Una caravana con miles de migrantes hondureños que marchan hacia los Estados Unidos escapando de su crisis se concentraron en las últimas horas en el puente sobre el río Suchiate que separa Guatemala y México.

Volaron piedras. Hubo gritos. Quedaron zapatos abandonados en el suelo, niños en lágrimas, caras ensangrentadas.

Una masa humana se desbordó en la frontera. Después llegó la calma, pero no las certezas.

«Nosotros no venimos a molestar a nadie, lo que queremos es pasar.
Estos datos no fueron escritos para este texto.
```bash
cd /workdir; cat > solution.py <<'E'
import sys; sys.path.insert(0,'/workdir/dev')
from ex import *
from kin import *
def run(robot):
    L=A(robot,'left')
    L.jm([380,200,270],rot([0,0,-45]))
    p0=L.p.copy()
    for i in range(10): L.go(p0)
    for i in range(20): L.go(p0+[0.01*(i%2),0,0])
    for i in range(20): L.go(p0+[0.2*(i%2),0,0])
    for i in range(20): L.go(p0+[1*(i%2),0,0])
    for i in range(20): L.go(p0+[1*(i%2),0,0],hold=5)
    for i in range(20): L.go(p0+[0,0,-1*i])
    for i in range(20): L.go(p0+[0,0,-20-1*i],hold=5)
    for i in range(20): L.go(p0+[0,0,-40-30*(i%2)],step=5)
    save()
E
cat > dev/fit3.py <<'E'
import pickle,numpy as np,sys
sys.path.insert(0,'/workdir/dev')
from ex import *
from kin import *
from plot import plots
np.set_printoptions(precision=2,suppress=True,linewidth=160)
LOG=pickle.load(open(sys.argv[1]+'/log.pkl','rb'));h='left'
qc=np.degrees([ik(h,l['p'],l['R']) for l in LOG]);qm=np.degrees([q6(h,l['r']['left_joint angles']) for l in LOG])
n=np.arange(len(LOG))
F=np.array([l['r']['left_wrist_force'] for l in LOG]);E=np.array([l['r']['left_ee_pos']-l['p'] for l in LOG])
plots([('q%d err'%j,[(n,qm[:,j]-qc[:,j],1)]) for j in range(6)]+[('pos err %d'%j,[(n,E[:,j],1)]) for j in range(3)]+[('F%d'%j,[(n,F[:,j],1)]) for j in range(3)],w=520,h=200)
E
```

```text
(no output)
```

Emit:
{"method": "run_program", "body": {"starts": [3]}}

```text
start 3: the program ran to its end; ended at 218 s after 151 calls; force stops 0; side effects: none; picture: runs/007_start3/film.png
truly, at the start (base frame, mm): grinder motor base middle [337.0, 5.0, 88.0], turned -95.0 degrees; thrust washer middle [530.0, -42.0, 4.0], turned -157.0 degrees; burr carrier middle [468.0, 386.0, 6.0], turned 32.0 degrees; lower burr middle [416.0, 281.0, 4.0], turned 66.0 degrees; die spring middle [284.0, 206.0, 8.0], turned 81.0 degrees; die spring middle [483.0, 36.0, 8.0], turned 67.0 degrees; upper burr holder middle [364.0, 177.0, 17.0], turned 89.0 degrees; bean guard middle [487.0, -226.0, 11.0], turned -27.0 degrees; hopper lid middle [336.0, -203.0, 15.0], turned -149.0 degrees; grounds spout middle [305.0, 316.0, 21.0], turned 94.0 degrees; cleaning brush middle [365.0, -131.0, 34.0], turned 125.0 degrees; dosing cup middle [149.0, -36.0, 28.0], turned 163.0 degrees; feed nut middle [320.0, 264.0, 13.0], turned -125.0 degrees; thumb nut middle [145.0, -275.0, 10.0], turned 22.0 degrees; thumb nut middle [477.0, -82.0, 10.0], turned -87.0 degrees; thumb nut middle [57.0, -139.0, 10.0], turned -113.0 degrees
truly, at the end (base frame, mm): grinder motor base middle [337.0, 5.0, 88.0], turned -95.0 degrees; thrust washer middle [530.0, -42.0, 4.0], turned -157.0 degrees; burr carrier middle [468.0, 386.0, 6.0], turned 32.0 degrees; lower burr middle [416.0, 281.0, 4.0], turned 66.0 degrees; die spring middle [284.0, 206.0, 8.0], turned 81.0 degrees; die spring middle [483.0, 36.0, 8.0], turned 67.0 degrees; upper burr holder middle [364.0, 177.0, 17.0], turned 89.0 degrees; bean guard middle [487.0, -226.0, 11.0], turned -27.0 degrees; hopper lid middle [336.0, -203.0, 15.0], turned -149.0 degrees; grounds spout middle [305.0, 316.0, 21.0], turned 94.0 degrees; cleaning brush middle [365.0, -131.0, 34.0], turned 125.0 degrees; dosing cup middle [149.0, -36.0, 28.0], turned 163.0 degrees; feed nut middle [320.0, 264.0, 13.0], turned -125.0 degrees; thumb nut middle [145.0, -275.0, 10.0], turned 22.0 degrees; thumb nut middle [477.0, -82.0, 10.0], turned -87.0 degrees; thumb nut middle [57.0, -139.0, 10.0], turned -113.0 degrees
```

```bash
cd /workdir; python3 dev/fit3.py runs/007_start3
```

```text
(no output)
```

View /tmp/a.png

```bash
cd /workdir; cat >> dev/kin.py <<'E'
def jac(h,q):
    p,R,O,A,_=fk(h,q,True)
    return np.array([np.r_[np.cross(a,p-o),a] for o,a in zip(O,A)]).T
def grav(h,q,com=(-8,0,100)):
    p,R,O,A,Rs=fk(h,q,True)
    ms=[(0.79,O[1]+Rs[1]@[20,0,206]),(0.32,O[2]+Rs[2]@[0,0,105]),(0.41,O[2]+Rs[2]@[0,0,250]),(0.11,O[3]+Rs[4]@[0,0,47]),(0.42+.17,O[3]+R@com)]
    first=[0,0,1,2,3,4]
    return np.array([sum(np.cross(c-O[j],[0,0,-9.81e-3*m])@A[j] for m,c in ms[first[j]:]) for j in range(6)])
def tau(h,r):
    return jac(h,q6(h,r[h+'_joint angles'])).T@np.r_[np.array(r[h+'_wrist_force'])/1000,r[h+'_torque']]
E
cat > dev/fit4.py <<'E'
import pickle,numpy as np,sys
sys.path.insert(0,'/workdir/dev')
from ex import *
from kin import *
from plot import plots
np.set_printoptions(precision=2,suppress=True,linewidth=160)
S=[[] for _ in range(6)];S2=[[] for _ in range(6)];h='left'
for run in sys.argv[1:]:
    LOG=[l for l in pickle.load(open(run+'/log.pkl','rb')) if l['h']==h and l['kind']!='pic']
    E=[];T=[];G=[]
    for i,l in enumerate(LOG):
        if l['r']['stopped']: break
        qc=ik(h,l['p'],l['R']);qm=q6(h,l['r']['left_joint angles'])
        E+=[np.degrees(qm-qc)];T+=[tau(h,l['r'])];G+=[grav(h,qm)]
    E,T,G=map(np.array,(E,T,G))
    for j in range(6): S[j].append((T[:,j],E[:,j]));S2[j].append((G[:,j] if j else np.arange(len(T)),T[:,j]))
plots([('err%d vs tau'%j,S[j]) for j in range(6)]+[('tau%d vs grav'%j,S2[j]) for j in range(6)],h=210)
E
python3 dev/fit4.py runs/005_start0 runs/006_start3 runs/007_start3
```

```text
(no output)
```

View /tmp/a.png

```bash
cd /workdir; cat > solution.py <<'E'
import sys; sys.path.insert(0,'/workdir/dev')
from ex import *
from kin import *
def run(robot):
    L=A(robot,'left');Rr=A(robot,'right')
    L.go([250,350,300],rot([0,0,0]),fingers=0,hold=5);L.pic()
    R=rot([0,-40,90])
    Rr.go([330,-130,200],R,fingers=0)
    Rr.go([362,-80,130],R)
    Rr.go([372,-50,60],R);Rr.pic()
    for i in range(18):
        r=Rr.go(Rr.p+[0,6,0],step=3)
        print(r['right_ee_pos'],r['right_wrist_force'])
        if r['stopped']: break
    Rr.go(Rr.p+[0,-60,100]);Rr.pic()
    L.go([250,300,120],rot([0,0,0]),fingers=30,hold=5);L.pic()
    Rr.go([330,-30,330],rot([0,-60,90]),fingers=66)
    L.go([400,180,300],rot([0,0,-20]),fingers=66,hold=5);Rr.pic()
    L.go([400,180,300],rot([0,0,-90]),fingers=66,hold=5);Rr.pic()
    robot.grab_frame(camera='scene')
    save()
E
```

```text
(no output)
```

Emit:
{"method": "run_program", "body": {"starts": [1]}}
Pasar dignamente para seguir hasta arriba, hasta los Estados Unidos», dijo Juan Carlos Montejo, un hondureño de 30 años que quiere ver cumplido su «sueño americano».

La frontera del poblado mexicano de Ciudad Hidalgo permanecía cerrada después de que el viernes la caravana irrumpiera en estampida desde el paso fronterizo de la localidad guatemalteca de Tecún Umán.

Decenas de policías antimotines custodiaban la línea fronteriza en el puente internacional, mientras miles aguardaban hacinados detrás de la valla que los separaba de México.

México advirtió que sólo dejará pasar a quienes tengan documentos migratorios. Pero nadie que tenga visa trataría de entrar de esa manera.

Algunos plantean pedir refugio en tierra mexicana, aunque para eso deberían permanecer hasta 3 meses detenidos en instalaciones migratorias.

«Venimos emigrando por la crisis. En mi país no se puede vivir porque ahí no le alcanza para nada a uno el sueldo. No hay trabajo, no hay seguridad, no hay educación, no hay nada. Entonces vamos para Estados Unidos, para darle un futuro mejor a nuestras familias», agregó Juan Carlos Montejo.

Tras una convocatoria por redes sociales, la caravana salió el sábado anterior desde la hondureña San Pedro Sula, una de las ciudades más violentas del mundo. Y se fue engrosando hasta reunir unas 5.000 personas al llegar a la frontera mexicana, unos 650 kilómetros y una semana después.

«Salimos caminando, con esfuerzo, sufriendo», dijo Dani Infantes, oriundo de Copán. «Nosotros no venimos aquí por ganas de seguir sufriendo, venimos porque no podemos vivir en nuestro país. No hay trabajo, no nos alcanza.»

El presidente estadounidense Donald Trump agradeció a México que los frenara. Antes amenazó a Guatemala, Honduras y El Salvador con quitarles ayuda financiera.

Los uniformados usaron gases lacrimógenos para controlar a la multitud que corrió hacia la frontera mexicana. Algunos incluso se tiraron al río. Pocos lograron atravesar.

El presidente de México Enrique Peña Nieto calificó el incidente en su frontera como «una situación inédita» y advirtió que no se permitirá el ingreso de manera irregular y «mucho menos de forma violenta«.

La mayoría de los hondureños culpa al mandatario Juan Orlando Hernández por no terminar con los problemas sociales que llevan a la migración.